O historiador Luís Reis Torgal coordena a obra Brandos Costumes, o Estado Novo e os Intelectuais
Nos relatórios dos arquivos da PIDE, Miguel Torga constava como “escritor desafecto com ideias avançadas” e Fernando Namora estava “sob vigilância”. Aquilino Ribeiro também estava na mira. Fundador da Seara Nova, exilado em França pelo seu envolvimento na revolta de 1927, aderiu à frente oposicionista do Movimento Unitário Democrático (MUD) e teve um processo-crime pela edição de Quando os Lobos Uivam.
O republicano Tomás da Fonseca, um dos mais tenazes escritores anticlericais do século XX português, foi classificado pela polícia política como “radical e perigoso” e “raivoso anti-situacionista”. Esta classificação teve consequências, pela sua expulsão da Escola do Magistério Público de Coimbra e na proibição pela censura de 17 dos seus livros. Ferreira de Castro, outro “desafecto ao regime” no crivo da polícia política, não teve nenhum livro censurado nem foi preso, o que Luís Reis Torgal justifica pelo seu prestigio internacional.

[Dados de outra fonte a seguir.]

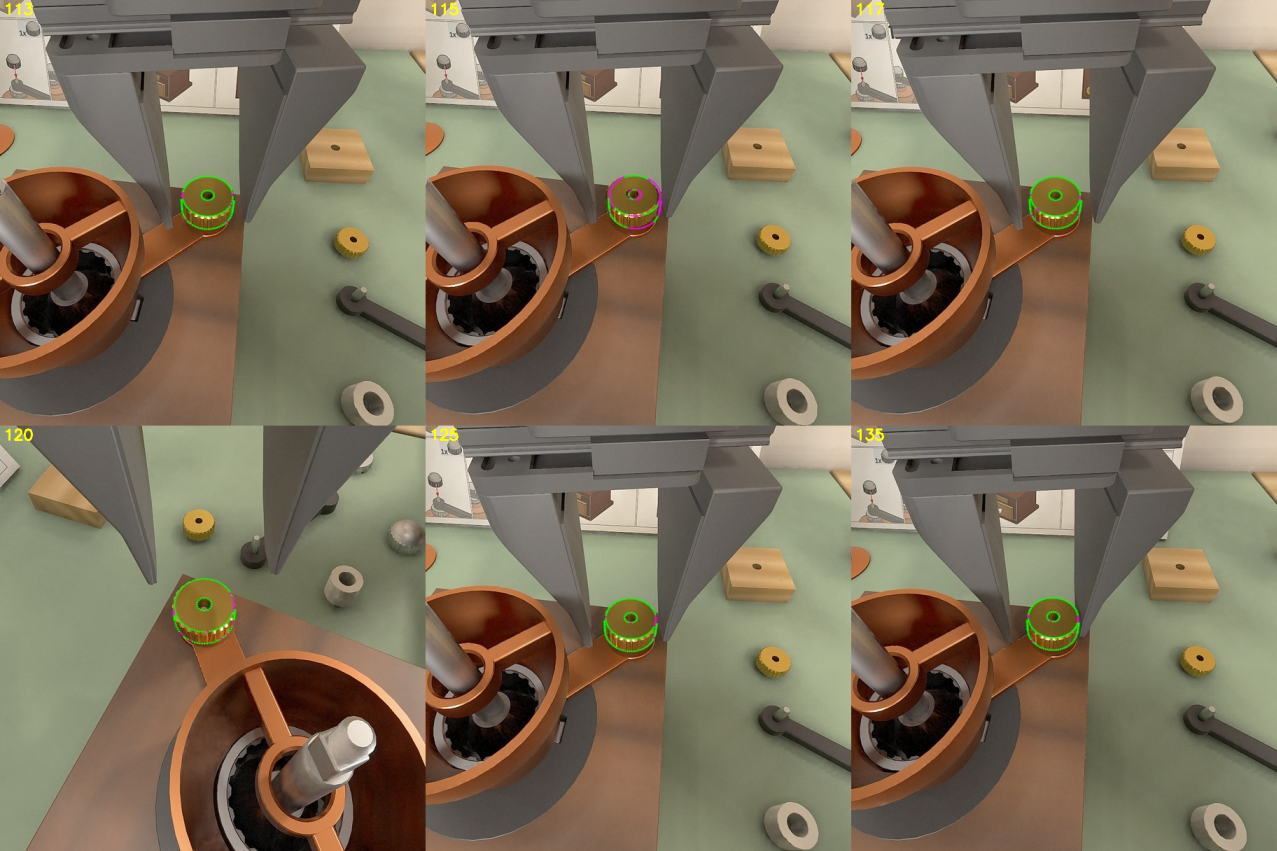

Na selecção dos estudos de 12 escritores, “meramente simbólica” como assinala o coordenador, destaque para Natália Correia, que, ainda antes de ser processada pela direcção literária das Novas Cartas Portuguesas, de Maria Velho da Costa, Maria Isabel Barreno e Maria Teresa Horta, um dos episódios do ocaso da ditadura, teve censurada a sua Antologia da Poesia Portuguesa Erótica e Satírica.
Outros dois intelectuais acompanhados pela PIDE aparecem nesta obra, ambos residentes na Casa dos Estudantes do Império, Amílcar Cabral e Agostinho Neto. Do dirigente guineense, agrónomo, nada consta nos arquivos, apesar da sua actividade nacionalista. Quanto ao médico e primeiro Presidente de Angola, o seu envolvimento em acções políticas, como o abaixo-assinado a Craveiro Lopes para que Portugal abandonasse a NATO, o apoio à campanha presidencial de Norton de Matos e a sua adesão ao Movimento Nacional Democrático levaram-no às prisões do Aljube e de Caxias.